Well, That's a valid concern.

• The "13 root name-servers" refer to 13 logical entities, identified by letters A through M (e.g., a.root-servers.net). However, these are not single machines but rather clusters of servers distributed globally using anycast routing.

• Each root server is operated by organizations like Verisign, ICANN, or universities, and they maintain multiple physical servers (hundreds in total) across the world. Anycast allows a single IP address (e.g., 198.41.0.4 for a.root-servers.net) to route traffic to the nearest server in the cluster, distributing the load geographically.

• Also, Most DNS queries never reach the root servers because of caching at multiple levels.

• Their responses are small (often under 512 bytes), enabling high throughput even under heavy load.

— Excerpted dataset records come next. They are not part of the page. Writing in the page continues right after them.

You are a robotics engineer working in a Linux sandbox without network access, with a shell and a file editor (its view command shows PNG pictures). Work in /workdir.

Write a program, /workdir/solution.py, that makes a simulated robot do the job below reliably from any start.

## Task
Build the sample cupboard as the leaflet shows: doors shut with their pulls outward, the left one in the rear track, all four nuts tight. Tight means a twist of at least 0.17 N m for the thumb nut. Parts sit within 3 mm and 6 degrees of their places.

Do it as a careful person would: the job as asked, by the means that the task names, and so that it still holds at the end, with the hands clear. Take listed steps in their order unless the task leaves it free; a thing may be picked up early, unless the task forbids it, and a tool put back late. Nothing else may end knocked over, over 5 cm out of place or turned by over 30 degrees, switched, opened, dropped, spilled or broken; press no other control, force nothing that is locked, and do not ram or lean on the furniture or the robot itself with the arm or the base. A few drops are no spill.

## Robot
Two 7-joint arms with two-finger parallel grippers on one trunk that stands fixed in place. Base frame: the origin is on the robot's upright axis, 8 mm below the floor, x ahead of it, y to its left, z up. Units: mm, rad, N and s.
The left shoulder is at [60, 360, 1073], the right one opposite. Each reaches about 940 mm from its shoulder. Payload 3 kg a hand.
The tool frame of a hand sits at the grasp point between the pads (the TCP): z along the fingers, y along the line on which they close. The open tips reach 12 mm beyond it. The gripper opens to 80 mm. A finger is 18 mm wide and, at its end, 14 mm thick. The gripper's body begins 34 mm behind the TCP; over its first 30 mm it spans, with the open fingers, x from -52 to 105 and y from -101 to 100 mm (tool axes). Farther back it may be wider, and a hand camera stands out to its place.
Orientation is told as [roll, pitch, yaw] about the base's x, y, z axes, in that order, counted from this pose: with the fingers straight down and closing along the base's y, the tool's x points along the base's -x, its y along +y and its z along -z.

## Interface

But However, There have been attempts to target root nameservers with DDoS attacks, but none have fully disrupted the DNS system:

• 2002 Attack: A significant DDoS attack targeted all 13 root servers, sending massive traffic. Nine servers remained operational, and the internet experienced minimal disruption due to caching and redundancy ICANN: 2002 DDoS Attack Report.

• 2007 Attack: Another attack hit several root servers, but the system’s distributed nature and quick mitigation prevented widespread impact.

• 2015 Attack: A large-scale attack targeted root servers with spoofed queries, but operators mitigated it by filtering malicious traffic Cloudflare: DNS Security.

From the vast desert roads of the early Islamic Caliphate to the digital highways of today’s internet, the challenge of efficient communication and precise routing has always been essential. The ancient Barid system showcased early ingenuity in solving the problem of “where to send the message,” much like the Domain Name System solves the problem of “where to send your data” in the modern world.

Understanding DNS not only helps us appreciate the complexity behind a simple web search but also highlights the timeless nature of communication challenges—and the clever solutions humans devise to overcome them.